By Joshua R A O
My fellow Kenyans, I come to you at the most crucial time in the history of our republic. I come to you knowing fully well that you are suffering, your voices are not being heard, you are the victims of a failed regime, a regime led by two leaders who promised you heaven and delivered the opposite.
I have witnessed your suffering and feel your pain and let me say to you that in less than three months, you will say goodbye to the Jubilee-engineered suffering, in just under three months, you will have a leader who has time for you, you will have a leader who listens to you, you will have a leader who puts you first.
Four years ago, two gentlemen came to you with grandiose promises, prompting you to act on faith and chose youthfulness over experience and while I am tempted not to invoke the words of a former leader of a country way beyond our shores who declared that he would not exploit, for political purposes the youthfulness and inexperience of his opponent, Uhuruto’s inexperience has brought nothing but pure suffering and backbreaking high cost of living to you the mwanainchi and I am here to tell you that help is on the way!
NASA will unshackle you from the dire straits that Uhuruto dumped you into and bring back the dignity in your household by way of creating more jobs, reducing the high costs of living, buttressing our economy with sound monetary policies that will reduce our debt, balance the national budget and curb inflation.
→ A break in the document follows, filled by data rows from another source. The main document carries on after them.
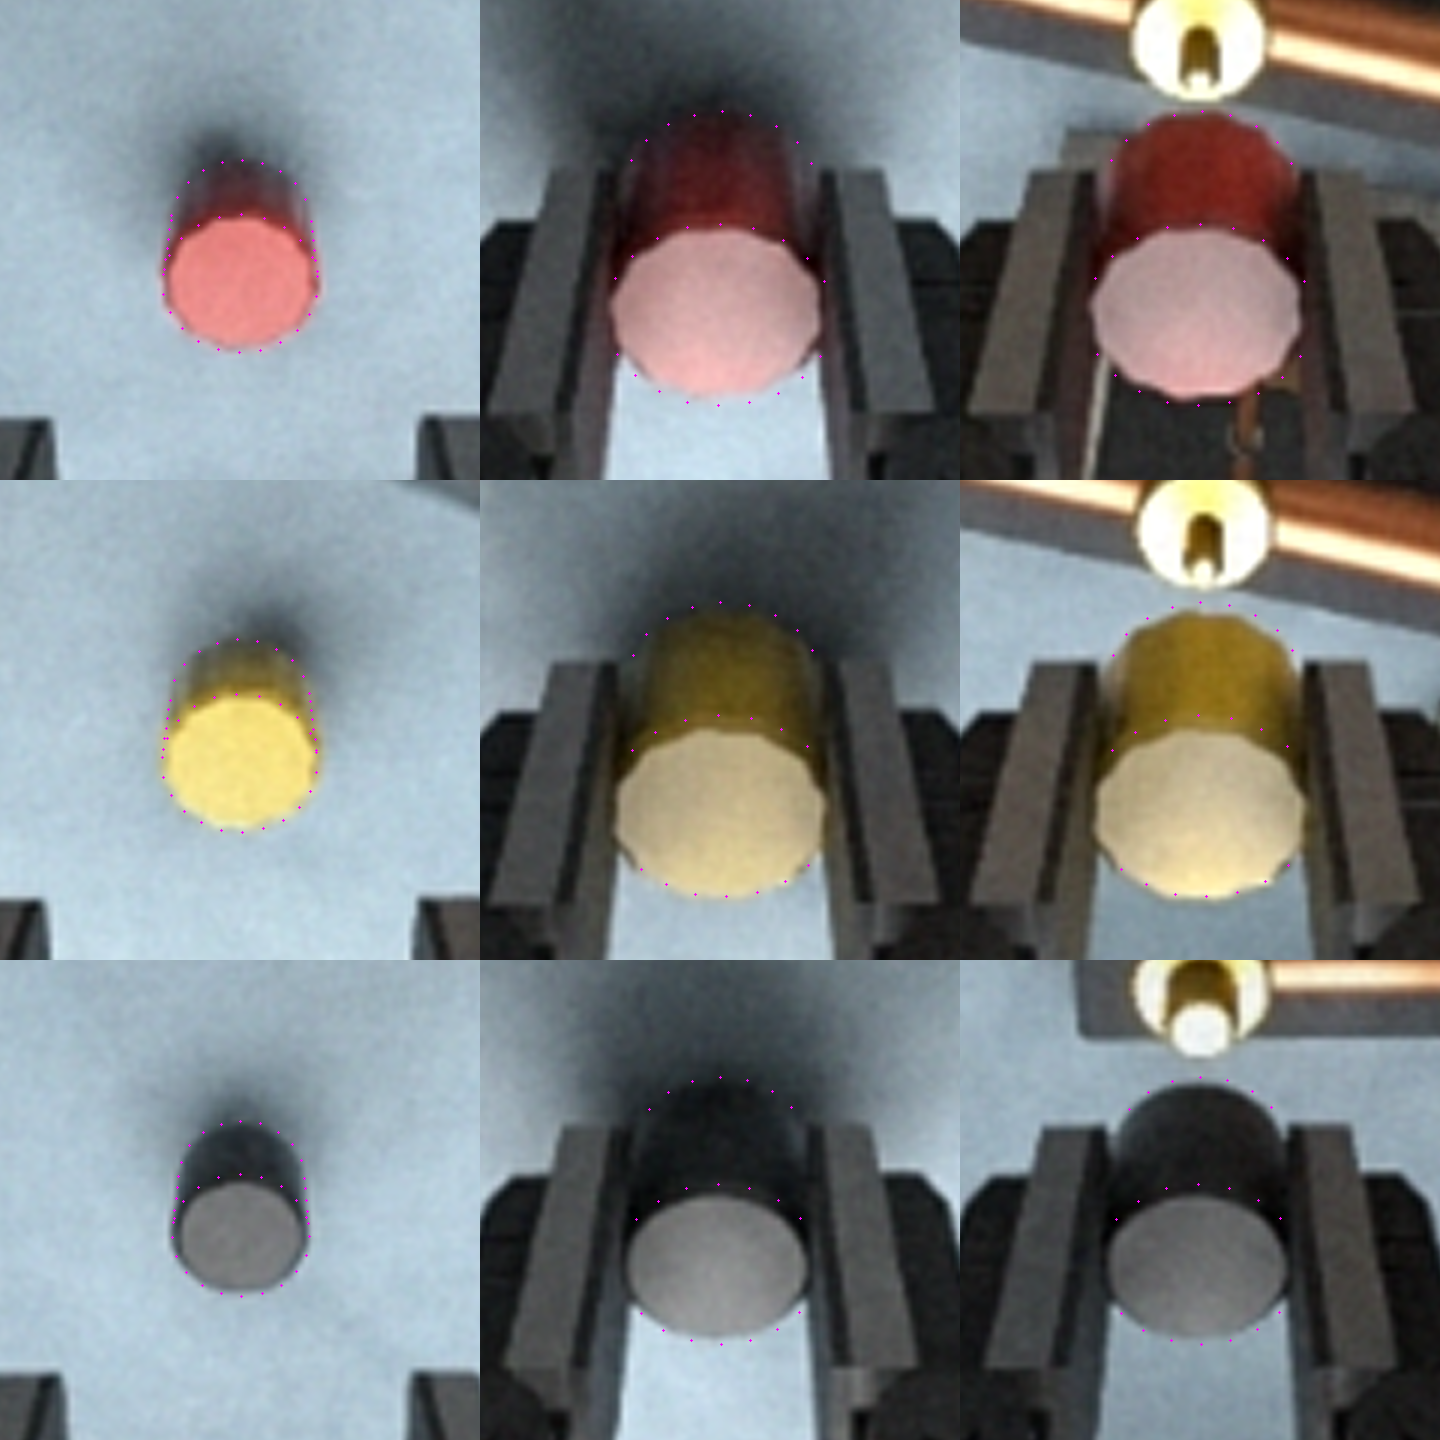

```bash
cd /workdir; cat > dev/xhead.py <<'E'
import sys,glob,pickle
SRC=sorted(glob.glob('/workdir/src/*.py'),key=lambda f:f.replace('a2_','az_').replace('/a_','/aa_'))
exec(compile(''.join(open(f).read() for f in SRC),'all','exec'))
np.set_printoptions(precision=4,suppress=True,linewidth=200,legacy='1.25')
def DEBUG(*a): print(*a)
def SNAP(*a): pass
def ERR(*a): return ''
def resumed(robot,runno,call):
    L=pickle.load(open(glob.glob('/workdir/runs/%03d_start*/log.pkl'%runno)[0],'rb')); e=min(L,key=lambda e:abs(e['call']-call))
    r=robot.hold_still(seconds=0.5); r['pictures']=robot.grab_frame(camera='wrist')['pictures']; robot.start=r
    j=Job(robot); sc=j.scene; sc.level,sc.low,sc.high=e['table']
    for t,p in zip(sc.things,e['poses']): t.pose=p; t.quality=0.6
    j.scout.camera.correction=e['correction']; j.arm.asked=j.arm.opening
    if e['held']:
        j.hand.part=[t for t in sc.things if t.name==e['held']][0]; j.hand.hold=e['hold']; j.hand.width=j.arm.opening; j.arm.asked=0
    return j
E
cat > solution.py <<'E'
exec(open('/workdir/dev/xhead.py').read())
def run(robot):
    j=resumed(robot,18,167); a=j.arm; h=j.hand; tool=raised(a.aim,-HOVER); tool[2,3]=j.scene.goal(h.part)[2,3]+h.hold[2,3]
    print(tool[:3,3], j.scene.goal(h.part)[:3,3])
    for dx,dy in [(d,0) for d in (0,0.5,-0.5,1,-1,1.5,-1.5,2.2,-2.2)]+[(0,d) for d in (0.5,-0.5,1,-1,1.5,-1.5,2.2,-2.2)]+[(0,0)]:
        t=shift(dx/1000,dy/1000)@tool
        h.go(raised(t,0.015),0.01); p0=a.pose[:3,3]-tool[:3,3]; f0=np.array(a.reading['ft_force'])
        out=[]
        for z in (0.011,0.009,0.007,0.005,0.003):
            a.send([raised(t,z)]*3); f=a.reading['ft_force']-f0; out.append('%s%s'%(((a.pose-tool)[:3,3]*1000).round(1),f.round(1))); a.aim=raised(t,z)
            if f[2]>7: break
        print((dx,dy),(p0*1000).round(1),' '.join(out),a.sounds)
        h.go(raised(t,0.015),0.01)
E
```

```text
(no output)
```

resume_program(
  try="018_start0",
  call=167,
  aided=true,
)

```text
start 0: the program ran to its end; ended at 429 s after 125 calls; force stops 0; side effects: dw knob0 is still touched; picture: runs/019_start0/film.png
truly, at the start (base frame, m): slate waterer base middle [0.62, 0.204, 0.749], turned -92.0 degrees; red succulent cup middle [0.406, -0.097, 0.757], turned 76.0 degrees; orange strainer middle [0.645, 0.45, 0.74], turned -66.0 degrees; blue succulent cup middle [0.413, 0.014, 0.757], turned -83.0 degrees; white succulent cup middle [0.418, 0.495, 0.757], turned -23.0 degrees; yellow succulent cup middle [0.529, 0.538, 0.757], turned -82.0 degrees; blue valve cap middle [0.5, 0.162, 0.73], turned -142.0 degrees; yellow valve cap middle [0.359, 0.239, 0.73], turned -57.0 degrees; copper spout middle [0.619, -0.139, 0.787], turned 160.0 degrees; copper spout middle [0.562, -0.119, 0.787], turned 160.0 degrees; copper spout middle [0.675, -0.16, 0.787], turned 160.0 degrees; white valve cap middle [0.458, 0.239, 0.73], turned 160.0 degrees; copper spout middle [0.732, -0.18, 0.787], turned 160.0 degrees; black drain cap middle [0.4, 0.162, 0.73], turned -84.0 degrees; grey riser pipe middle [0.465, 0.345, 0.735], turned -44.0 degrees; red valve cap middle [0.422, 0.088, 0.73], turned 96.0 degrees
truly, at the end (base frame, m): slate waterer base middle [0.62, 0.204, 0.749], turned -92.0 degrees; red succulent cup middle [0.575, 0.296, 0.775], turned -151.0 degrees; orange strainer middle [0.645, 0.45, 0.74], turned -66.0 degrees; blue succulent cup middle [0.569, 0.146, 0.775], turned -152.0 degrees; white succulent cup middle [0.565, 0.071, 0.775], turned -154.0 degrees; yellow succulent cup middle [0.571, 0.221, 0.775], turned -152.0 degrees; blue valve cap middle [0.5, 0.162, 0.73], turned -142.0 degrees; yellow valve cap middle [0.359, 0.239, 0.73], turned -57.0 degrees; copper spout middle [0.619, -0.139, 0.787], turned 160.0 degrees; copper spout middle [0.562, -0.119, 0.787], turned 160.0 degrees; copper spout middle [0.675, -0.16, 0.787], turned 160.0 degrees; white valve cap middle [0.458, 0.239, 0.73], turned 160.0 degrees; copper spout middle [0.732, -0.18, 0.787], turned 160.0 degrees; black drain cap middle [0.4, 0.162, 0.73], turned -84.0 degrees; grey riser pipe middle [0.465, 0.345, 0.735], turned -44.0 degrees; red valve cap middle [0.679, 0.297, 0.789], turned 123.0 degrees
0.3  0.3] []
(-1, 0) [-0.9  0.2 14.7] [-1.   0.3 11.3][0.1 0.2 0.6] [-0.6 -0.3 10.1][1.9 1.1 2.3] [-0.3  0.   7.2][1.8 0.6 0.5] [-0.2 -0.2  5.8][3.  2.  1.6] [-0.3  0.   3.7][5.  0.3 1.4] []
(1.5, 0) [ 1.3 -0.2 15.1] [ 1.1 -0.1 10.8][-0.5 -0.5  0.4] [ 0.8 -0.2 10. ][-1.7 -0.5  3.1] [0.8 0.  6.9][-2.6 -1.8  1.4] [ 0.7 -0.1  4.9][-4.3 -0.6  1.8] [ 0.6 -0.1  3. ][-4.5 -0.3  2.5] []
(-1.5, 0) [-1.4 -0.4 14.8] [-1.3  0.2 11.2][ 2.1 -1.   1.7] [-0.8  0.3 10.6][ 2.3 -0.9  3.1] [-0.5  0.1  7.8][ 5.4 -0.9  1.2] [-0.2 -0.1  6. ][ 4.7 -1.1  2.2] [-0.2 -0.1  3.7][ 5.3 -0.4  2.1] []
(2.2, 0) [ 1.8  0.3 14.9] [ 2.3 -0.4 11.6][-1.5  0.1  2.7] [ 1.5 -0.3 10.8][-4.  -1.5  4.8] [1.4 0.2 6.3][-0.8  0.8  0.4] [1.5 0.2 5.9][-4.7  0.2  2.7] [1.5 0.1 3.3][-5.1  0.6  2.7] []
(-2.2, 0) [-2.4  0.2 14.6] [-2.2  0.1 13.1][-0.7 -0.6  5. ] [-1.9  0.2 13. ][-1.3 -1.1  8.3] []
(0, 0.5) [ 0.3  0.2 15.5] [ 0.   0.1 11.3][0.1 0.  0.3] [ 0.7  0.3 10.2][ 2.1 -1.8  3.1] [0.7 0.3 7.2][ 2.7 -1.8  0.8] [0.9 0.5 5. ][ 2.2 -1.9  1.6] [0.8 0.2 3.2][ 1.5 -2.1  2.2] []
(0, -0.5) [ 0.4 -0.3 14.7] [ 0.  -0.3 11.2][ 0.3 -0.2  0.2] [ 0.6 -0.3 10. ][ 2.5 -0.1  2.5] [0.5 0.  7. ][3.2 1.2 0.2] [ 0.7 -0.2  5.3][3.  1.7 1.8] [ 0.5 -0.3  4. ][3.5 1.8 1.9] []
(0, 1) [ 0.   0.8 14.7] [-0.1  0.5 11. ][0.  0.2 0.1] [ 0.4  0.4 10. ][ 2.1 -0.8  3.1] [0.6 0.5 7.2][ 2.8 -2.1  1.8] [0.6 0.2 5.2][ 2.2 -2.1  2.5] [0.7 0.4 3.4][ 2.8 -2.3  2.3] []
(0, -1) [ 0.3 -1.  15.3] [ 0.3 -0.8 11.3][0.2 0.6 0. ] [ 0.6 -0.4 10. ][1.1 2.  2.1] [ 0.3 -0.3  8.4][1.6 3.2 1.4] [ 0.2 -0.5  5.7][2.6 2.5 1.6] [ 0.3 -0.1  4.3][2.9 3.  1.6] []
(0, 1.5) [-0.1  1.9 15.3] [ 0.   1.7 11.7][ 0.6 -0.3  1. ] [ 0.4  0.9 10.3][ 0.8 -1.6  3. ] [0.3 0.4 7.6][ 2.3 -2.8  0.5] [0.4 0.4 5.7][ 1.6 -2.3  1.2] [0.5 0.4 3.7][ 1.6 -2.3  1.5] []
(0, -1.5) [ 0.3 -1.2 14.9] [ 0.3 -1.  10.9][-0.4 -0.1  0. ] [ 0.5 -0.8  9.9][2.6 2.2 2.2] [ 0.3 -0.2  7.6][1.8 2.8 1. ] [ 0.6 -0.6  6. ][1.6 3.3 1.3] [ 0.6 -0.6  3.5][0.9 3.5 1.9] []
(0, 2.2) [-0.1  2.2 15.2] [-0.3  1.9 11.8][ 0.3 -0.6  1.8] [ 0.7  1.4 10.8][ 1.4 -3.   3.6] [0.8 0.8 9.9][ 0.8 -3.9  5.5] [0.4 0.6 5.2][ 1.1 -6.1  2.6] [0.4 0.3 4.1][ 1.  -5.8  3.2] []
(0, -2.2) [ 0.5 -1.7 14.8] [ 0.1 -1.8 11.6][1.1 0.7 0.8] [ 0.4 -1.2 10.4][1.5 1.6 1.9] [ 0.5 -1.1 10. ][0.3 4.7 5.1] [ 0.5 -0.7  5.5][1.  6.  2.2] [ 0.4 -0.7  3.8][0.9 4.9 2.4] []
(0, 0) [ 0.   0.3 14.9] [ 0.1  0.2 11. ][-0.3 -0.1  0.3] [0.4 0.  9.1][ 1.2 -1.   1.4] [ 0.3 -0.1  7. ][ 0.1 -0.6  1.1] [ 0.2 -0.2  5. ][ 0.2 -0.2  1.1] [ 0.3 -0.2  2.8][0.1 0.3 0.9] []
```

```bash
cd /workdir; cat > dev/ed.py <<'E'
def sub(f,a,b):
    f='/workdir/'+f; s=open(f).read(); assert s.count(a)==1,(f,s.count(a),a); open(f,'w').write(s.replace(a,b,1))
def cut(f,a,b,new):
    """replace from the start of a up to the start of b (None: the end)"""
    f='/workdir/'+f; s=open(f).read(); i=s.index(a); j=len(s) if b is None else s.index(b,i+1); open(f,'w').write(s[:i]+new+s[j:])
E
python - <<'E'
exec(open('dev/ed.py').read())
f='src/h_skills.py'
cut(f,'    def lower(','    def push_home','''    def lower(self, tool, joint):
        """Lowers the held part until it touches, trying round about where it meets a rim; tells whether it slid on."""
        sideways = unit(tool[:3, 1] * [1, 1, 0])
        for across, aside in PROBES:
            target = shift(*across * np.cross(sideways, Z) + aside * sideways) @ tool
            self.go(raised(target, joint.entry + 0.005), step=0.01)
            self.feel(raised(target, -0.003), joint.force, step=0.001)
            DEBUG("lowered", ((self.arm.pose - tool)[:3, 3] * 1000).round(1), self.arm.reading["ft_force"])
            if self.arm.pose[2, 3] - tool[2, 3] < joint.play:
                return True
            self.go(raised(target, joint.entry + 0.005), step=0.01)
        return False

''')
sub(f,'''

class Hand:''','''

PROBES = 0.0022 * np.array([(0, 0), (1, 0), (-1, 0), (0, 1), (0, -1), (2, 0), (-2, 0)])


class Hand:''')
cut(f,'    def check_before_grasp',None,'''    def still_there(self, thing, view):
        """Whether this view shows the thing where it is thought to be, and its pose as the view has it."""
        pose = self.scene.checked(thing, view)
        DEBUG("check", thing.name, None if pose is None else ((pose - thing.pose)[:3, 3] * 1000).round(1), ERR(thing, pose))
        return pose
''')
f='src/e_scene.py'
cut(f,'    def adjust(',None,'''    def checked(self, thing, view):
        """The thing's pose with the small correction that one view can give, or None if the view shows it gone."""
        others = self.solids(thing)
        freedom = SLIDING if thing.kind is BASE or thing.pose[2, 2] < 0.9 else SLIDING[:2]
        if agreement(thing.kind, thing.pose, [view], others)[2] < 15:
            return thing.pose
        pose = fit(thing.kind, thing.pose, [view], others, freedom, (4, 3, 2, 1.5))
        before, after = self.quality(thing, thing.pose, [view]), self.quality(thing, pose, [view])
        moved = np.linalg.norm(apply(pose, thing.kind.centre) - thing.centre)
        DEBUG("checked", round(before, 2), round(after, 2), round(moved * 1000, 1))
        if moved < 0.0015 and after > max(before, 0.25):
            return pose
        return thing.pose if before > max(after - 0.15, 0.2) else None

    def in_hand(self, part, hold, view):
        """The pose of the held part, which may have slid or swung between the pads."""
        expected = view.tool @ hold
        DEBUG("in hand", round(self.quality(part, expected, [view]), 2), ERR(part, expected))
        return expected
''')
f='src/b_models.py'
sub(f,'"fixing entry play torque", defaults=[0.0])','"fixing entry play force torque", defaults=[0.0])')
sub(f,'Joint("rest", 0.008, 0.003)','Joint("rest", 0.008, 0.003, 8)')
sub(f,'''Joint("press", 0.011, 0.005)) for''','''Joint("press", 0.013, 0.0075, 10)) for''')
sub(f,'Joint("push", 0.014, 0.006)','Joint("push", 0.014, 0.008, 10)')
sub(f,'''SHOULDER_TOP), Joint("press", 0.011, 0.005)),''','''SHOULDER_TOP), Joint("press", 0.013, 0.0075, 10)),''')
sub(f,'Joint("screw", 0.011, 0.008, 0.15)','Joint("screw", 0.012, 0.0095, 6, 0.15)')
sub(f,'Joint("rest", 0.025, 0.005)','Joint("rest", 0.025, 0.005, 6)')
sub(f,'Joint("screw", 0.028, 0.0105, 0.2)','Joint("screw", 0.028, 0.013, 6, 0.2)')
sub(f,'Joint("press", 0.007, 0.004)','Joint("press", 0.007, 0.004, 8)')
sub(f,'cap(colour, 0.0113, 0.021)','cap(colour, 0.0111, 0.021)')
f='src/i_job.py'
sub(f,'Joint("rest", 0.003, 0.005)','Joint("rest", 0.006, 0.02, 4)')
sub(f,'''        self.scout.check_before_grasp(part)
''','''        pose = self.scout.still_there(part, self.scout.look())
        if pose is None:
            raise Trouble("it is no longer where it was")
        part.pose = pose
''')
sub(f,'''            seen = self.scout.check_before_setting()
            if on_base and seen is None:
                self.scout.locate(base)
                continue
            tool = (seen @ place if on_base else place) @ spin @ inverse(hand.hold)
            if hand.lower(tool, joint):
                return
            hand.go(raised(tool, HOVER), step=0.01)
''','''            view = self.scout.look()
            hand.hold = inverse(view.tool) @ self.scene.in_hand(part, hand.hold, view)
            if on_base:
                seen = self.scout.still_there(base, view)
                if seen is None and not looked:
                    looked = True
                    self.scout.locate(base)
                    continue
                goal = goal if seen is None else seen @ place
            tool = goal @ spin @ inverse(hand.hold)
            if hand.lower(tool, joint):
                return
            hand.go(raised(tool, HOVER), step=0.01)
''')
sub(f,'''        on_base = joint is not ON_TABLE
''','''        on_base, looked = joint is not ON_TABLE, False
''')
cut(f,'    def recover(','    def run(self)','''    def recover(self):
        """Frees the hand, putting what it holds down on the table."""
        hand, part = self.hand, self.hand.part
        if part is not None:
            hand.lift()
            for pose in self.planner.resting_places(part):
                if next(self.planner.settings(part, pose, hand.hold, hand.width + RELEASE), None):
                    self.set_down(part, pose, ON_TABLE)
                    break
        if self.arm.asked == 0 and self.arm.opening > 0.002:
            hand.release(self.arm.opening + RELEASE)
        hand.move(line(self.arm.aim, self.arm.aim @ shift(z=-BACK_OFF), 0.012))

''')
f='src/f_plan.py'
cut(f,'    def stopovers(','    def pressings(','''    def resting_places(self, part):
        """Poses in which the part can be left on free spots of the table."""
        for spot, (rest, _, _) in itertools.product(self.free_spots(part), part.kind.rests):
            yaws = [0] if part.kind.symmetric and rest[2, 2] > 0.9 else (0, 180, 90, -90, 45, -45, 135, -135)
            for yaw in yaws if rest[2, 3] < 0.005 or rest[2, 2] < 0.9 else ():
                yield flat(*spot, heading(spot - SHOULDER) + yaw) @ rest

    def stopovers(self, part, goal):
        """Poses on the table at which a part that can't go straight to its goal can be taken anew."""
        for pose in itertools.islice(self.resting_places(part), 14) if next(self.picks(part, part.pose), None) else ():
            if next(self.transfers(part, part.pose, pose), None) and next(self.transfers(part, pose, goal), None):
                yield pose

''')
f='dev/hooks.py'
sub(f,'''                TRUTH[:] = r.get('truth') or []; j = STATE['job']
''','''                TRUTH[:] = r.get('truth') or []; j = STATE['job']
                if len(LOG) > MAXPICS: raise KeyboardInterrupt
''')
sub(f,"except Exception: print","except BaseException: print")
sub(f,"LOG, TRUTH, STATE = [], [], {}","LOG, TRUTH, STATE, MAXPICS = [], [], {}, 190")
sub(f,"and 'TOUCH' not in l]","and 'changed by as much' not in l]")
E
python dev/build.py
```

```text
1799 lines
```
To our teachers, NASA saw the political ping pong that Jubilee subjected you to as some families were torn apart and some even lost their loved ones by way of suicide. Help is on the way. I am here to tell you that we respect what you do for our republic and my government will work with you to ensure that the collective bargaining agreement is adhered to.
To our men and women of utumishi kwa wote, I know how you feel. This government takes you for granted. You live in tin shacks and are severely exposed to danger in areas that most folks wouldn’t dare set foot. Jubilee’s reward for you has been meagre pay and poor living conditions. You are left clutching on a G3 rifle all day on an empty stomach! We can do better. NASA has heard you. My government will invest in decent housing for our men and women in uniform and review their remuneration packages.
Our nation’s doctors just endured one of the most embarrassing political stunts in the history of mankind. Unfortunately, Wanjiku bore the brunt. I promise to end the era of political stunts on the livelihoods of Kenyans who take up the noble lines of work. Labour laws must be respected and NASA will be a people-first government.
I am running for president because I have heard you calling for help, I have seen how Jubilee has failed you and I am here to tell you that their days are numbered.
Armed with a nasal drawl and a tongue of a used car salesman, Uhuru sold a utopian narrative and ended up failing in a spectacular fashion. It’s your turn to have the last laugh.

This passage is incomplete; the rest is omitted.